Forscher können nützliche Rückschlüsse auf den Insektenrückgang ziehen

„Daraus lässt sich auf Veränderungen in der Artenzusammensetzung schließen“, erklärt Trierer. Dies ist beispielsweise bei der Analyse des Insektensterbens wichtig, wo andere Informationen fehlen. Ein Team unter der Leitung von Krechenwinkel verwendete Umwelt-DNA aus jahrzehntelangem archiviertem Blattmaterial, um Veränderungen bei Insektenarten und den Gemeinschaften anderer Arthropoden, die auf ihnen leben, zu untersuchen – Tausende von Arten insgesamt.

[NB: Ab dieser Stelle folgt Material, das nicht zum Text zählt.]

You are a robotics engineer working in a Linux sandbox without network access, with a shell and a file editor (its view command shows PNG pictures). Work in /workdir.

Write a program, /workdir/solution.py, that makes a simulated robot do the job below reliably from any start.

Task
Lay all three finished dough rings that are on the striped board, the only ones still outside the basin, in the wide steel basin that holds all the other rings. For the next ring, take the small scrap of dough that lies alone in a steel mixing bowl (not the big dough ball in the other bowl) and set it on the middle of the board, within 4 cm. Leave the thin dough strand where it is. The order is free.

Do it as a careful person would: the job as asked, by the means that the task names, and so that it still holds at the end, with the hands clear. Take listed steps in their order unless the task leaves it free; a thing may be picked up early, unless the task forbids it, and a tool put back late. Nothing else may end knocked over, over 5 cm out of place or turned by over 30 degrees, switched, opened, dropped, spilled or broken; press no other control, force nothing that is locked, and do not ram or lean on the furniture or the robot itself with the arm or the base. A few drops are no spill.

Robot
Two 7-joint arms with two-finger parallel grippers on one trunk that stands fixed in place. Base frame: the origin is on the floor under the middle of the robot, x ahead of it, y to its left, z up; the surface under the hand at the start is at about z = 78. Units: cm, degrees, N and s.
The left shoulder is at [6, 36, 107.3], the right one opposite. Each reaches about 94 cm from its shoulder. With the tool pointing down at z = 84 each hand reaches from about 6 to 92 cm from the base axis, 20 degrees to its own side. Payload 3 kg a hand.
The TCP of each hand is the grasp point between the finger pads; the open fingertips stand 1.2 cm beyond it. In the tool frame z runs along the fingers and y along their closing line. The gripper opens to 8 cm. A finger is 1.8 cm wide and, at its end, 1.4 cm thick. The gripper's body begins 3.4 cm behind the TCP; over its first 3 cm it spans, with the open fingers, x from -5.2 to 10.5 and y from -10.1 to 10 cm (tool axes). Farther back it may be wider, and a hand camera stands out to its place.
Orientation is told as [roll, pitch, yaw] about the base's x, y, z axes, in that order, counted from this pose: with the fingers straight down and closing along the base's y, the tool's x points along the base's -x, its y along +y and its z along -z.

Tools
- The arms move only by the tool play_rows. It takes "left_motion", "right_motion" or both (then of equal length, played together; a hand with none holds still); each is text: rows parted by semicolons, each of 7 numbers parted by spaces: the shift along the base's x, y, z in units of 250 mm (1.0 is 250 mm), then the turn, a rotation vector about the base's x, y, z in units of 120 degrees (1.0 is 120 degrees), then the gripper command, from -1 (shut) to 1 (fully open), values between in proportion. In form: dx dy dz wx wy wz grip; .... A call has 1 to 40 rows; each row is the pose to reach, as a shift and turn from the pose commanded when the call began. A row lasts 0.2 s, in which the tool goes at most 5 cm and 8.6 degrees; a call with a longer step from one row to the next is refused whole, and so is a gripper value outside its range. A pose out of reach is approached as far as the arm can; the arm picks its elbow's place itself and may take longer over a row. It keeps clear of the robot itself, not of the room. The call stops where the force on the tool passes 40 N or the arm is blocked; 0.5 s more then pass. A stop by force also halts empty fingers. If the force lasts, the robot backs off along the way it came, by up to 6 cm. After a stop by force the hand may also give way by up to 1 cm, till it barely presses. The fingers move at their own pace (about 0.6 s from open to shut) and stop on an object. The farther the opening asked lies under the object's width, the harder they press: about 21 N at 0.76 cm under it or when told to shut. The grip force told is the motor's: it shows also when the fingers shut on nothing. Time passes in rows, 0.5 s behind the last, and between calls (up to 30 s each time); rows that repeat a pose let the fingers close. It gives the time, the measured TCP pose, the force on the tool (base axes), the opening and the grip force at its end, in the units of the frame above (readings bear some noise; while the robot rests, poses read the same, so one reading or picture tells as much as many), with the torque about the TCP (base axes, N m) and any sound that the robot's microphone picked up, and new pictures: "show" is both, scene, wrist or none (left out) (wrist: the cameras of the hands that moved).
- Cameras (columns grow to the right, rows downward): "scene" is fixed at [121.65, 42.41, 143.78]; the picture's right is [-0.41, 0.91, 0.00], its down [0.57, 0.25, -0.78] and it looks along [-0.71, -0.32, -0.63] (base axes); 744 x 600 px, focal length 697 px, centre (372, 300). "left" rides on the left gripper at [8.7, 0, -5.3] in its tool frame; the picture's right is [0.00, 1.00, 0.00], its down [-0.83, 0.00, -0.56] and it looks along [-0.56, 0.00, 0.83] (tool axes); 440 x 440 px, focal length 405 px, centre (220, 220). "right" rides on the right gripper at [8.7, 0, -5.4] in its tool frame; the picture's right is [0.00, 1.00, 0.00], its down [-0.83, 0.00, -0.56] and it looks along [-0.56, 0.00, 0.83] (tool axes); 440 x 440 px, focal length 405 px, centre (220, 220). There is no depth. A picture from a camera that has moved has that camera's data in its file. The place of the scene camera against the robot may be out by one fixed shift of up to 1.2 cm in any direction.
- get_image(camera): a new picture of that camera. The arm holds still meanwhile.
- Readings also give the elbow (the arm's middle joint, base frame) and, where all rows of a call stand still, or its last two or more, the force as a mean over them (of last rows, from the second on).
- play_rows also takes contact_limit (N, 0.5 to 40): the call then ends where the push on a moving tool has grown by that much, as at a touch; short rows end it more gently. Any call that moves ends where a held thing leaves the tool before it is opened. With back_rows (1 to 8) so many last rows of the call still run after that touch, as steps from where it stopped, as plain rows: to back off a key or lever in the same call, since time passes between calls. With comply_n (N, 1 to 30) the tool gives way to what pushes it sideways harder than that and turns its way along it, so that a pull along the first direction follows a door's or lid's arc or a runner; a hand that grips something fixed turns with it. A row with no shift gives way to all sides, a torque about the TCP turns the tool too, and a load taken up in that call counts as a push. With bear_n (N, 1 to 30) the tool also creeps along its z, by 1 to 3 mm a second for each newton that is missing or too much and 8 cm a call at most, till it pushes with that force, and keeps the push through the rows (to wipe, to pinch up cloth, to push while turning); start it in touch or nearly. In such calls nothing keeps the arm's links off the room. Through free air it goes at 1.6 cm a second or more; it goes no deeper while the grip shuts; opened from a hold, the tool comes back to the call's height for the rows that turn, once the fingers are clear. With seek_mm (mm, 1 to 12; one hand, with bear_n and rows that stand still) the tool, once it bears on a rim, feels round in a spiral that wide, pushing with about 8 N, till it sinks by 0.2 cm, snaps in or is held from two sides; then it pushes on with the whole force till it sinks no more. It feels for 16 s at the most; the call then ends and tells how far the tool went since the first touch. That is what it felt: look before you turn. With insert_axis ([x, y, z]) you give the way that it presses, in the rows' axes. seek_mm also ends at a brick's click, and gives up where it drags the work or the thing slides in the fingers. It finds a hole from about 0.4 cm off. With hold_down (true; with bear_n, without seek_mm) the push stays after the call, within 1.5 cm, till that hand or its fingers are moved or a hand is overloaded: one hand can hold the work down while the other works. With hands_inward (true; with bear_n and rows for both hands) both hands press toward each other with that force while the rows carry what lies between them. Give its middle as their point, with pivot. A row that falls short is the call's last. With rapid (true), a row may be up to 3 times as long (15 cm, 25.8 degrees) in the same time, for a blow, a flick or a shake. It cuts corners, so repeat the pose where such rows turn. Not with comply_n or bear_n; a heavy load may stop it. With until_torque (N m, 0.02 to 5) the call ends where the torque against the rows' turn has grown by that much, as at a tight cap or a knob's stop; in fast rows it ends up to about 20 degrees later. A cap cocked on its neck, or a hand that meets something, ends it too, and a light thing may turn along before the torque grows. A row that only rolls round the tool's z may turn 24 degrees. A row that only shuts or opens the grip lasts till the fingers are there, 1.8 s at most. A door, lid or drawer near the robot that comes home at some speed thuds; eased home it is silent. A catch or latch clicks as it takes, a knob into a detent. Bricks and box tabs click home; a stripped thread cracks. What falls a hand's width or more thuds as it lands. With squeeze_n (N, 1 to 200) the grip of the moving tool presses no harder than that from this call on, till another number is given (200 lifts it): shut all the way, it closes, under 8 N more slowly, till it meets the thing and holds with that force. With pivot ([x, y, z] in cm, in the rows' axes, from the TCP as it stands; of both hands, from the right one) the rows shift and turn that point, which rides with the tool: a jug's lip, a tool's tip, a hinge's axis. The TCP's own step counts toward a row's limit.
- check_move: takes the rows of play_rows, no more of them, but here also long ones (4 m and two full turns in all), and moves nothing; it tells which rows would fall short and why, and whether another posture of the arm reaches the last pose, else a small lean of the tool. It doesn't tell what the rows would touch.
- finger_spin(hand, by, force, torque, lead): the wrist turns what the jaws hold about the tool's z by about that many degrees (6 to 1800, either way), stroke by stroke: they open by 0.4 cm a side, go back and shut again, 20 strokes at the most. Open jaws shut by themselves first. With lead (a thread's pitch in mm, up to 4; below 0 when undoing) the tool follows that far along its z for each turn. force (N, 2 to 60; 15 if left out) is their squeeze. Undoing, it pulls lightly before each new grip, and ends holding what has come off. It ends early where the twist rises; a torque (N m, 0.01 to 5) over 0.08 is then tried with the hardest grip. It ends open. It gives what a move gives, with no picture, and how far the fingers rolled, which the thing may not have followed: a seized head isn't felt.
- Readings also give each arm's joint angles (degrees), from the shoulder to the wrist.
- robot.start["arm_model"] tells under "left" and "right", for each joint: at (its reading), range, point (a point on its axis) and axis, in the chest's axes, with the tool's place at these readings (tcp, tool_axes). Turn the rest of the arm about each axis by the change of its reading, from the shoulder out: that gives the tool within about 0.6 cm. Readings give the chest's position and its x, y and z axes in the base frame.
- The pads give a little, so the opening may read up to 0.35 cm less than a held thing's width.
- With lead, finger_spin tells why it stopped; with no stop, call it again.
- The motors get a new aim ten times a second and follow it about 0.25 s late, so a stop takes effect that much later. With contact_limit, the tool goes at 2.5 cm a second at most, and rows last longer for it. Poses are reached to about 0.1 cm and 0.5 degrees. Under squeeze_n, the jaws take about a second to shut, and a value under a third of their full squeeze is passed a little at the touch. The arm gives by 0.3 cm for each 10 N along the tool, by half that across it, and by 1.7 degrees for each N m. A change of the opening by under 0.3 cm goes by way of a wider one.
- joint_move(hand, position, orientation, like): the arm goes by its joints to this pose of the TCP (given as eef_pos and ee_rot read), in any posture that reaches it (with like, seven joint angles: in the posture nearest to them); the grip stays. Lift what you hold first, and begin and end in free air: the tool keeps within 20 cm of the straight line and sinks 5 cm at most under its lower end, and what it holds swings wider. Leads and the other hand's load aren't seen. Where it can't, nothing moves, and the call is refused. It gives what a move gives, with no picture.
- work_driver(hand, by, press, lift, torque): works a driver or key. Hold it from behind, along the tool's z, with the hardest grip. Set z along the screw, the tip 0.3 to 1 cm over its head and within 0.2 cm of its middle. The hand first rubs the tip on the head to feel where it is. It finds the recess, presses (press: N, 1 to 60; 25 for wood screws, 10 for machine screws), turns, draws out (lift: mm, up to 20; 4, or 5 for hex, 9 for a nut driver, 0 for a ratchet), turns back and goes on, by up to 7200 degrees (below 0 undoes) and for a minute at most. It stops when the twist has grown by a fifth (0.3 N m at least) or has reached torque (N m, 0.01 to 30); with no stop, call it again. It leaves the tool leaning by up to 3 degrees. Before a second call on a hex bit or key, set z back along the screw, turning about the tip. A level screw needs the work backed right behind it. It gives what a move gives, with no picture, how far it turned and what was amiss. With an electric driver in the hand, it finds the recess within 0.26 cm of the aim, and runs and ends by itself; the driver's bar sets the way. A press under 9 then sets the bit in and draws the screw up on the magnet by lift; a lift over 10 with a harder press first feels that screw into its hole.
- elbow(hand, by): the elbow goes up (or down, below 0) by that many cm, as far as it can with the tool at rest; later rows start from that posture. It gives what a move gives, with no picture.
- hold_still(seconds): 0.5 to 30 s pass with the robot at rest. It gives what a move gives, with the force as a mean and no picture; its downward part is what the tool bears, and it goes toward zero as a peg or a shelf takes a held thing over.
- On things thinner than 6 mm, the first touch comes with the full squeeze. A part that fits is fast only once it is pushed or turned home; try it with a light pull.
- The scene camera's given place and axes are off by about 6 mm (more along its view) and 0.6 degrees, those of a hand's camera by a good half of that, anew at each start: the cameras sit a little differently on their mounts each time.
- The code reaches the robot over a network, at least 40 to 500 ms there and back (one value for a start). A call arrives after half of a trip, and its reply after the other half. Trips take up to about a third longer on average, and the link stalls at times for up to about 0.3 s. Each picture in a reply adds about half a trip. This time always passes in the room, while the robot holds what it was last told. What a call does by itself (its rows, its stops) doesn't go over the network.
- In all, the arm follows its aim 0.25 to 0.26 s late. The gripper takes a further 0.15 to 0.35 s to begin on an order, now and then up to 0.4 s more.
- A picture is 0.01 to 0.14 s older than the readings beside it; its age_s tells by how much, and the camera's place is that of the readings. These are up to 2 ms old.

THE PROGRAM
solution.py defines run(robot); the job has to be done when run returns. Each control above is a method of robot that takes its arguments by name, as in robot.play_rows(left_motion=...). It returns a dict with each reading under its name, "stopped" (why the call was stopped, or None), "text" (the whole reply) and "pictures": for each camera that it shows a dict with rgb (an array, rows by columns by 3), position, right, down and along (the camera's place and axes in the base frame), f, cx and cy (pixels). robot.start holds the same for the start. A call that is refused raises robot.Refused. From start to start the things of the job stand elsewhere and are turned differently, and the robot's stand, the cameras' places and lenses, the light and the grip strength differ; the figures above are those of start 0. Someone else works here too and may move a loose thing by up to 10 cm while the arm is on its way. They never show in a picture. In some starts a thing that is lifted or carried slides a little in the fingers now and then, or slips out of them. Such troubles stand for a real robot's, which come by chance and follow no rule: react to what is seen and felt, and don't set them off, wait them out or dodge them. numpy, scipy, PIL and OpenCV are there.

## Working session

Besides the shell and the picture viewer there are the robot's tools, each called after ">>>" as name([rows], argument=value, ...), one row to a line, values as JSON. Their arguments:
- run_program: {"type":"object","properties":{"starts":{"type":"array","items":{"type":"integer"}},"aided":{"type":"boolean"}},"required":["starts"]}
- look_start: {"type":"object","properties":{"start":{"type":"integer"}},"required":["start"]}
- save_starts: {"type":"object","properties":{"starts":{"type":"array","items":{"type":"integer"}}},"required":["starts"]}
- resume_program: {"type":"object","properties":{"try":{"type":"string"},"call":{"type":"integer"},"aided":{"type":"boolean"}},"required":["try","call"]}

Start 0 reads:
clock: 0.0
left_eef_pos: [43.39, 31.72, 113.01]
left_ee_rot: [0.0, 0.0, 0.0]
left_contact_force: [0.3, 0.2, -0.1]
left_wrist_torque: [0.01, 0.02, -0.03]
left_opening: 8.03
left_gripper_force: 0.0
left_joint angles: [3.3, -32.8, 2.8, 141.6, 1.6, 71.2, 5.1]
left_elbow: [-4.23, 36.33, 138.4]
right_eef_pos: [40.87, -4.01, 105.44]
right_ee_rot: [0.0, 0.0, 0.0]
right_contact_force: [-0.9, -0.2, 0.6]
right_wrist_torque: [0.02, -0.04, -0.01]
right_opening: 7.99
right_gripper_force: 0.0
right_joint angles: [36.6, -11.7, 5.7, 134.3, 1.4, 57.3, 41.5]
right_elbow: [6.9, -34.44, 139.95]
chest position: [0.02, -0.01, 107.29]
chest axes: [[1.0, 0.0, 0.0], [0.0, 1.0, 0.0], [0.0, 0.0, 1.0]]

Ergebnis: Gesellschaften werden räumlich und zeitlich immer homogener. Laut Krehenwinkel besteht die größte Herausforderung bei der Analyse von Umwelt-DNA darin, Kontaminationen zu vermeiden. Fragmente von Erbmaterial aus der Umwelt können sehr leicht in die analysierte Probe gelangen und die Ergebnisse verfälschen.

Ein weiteres Problem bei über lange Zeiträume angesammelten Spuren besteht darin, relativ seltene Spuren, wie Mastodon, unter Fragmenten häufig vorkommender Arten, wie Mikroorganismen, zu finden. “Um eine so seltene Spur unter anderen Populationen zu identifizieren, muss man eine riesige Menge an DNA-Fragmenten sequenzieren.” Bei ausreichendem Durchsatz kann das gesamte Genom einer Art aus unzähligen entschlüsselten Fragmenten zusammengesetzt werden.